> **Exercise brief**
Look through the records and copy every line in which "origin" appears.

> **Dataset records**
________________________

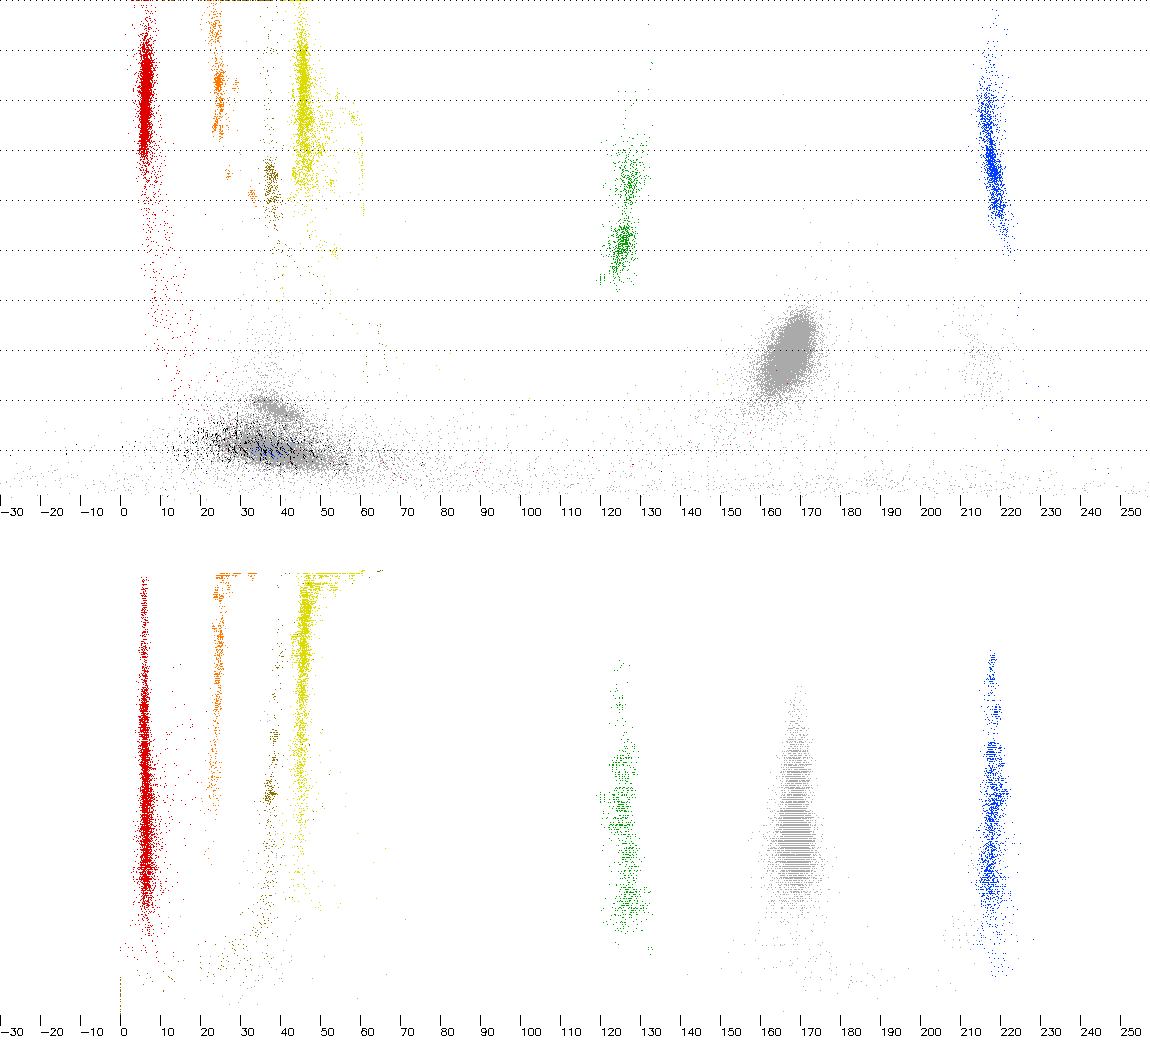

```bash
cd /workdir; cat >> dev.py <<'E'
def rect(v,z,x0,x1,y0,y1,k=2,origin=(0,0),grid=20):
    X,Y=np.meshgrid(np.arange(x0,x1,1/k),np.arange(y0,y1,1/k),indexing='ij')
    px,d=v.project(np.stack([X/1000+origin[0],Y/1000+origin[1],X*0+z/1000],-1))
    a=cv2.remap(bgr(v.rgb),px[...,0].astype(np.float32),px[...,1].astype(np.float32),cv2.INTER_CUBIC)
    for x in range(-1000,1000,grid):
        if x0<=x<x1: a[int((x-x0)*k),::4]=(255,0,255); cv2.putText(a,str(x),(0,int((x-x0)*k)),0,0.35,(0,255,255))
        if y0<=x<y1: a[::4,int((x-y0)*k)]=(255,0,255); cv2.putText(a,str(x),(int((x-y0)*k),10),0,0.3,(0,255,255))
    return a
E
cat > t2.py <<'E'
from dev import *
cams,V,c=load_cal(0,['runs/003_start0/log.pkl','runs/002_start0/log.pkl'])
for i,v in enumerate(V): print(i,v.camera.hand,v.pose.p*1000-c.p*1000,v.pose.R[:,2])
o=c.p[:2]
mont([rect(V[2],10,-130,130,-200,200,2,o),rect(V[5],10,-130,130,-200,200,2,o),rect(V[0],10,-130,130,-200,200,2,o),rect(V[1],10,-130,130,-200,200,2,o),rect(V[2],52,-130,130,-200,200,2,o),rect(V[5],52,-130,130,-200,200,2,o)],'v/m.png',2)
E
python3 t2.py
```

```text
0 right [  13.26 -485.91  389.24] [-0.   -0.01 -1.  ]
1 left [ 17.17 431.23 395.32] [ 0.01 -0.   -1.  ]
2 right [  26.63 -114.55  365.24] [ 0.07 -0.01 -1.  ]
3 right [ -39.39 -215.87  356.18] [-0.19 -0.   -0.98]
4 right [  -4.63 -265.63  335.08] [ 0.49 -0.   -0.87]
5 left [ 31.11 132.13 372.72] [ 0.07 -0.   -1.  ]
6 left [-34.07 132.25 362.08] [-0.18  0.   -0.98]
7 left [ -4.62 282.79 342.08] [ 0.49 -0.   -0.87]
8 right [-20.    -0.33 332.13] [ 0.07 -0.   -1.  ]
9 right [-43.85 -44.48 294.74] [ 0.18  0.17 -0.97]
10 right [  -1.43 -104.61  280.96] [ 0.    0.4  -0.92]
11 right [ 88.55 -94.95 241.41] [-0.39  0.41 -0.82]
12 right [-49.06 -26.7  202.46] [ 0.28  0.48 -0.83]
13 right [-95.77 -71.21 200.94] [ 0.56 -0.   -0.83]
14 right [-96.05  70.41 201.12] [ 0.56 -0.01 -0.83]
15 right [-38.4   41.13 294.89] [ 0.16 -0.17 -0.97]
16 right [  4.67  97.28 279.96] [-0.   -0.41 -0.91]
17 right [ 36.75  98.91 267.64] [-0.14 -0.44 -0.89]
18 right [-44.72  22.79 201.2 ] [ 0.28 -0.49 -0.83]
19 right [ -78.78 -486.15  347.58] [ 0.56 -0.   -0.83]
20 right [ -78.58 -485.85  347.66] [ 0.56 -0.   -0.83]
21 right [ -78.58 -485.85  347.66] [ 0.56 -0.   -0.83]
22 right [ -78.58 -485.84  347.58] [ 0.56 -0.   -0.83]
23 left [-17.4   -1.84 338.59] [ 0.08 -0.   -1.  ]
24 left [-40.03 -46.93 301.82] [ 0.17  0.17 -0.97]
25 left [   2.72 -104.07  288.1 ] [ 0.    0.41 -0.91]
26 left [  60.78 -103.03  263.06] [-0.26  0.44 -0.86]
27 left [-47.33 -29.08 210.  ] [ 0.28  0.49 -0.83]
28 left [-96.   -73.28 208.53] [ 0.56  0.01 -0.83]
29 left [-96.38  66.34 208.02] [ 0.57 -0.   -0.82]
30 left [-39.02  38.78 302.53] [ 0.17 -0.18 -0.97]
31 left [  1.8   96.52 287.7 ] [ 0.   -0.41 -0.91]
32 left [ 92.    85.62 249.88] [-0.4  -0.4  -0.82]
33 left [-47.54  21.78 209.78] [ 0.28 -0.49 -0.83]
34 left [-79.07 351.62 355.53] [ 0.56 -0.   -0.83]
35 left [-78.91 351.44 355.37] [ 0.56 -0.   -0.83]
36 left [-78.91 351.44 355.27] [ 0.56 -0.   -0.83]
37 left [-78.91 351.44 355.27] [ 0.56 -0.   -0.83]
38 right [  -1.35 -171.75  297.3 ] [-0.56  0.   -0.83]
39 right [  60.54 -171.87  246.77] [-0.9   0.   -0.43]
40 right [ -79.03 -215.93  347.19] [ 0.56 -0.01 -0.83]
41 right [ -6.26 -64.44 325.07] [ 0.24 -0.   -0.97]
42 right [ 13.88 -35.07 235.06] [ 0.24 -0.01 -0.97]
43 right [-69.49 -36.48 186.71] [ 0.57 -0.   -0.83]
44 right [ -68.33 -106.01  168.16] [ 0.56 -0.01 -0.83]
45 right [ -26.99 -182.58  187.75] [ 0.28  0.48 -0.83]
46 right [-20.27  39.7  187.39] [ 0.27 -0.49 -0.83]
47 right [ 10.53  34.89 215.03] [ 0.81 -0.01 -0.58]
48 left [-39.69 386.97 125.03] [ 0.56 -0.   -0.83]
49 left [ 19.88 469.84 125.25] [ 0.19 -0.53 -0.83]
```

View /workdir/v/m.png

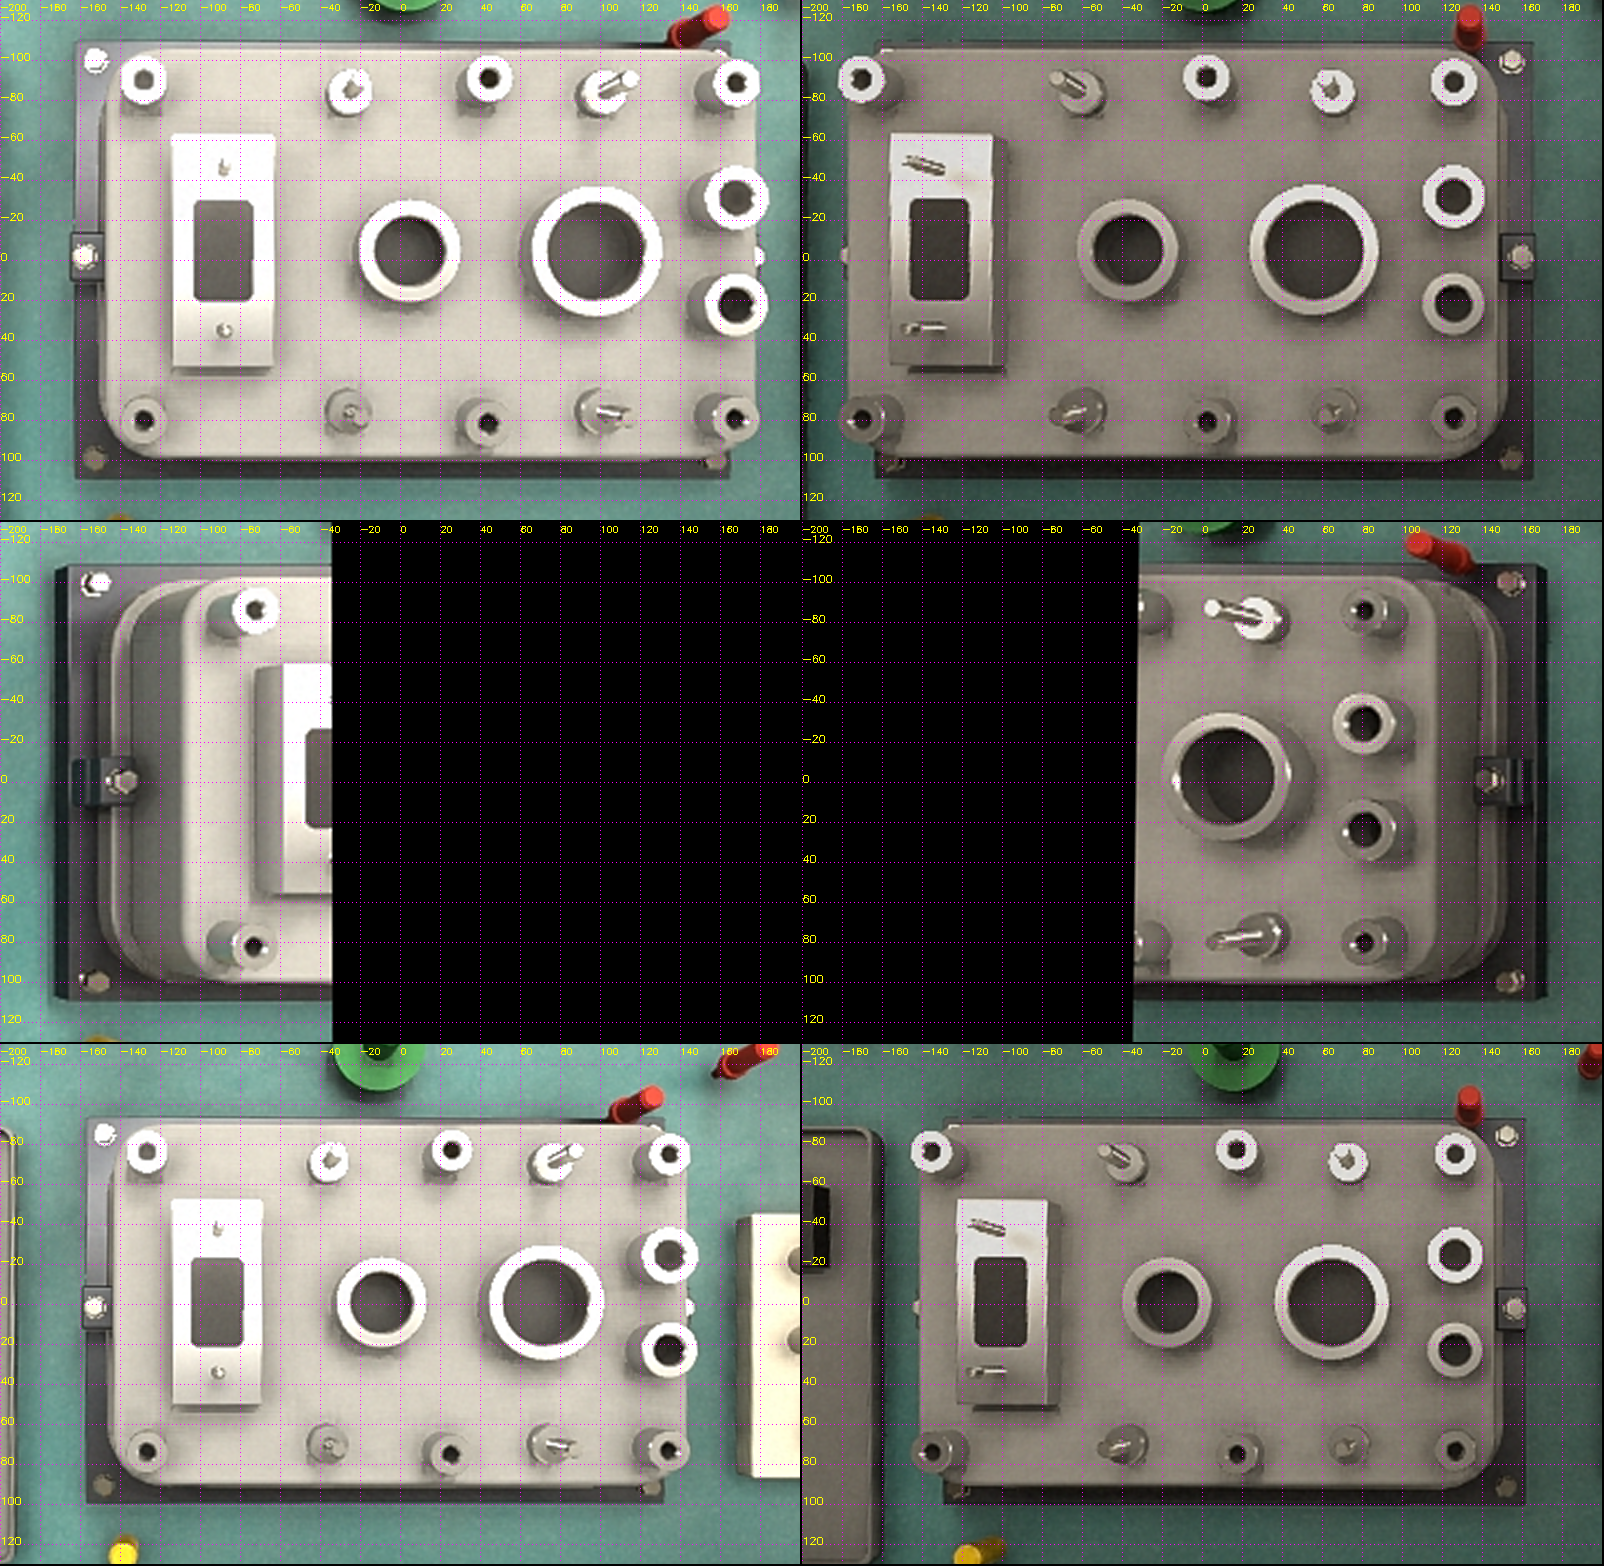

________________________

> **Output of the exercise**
def rect(v,z,x0,x1,y0,y1,k=2,origin=(0,0),grid=20):
    px,d=v.project(np.stack([X/1000+origin[0],Y/1000+origin[1],X*0+z/1000],-1))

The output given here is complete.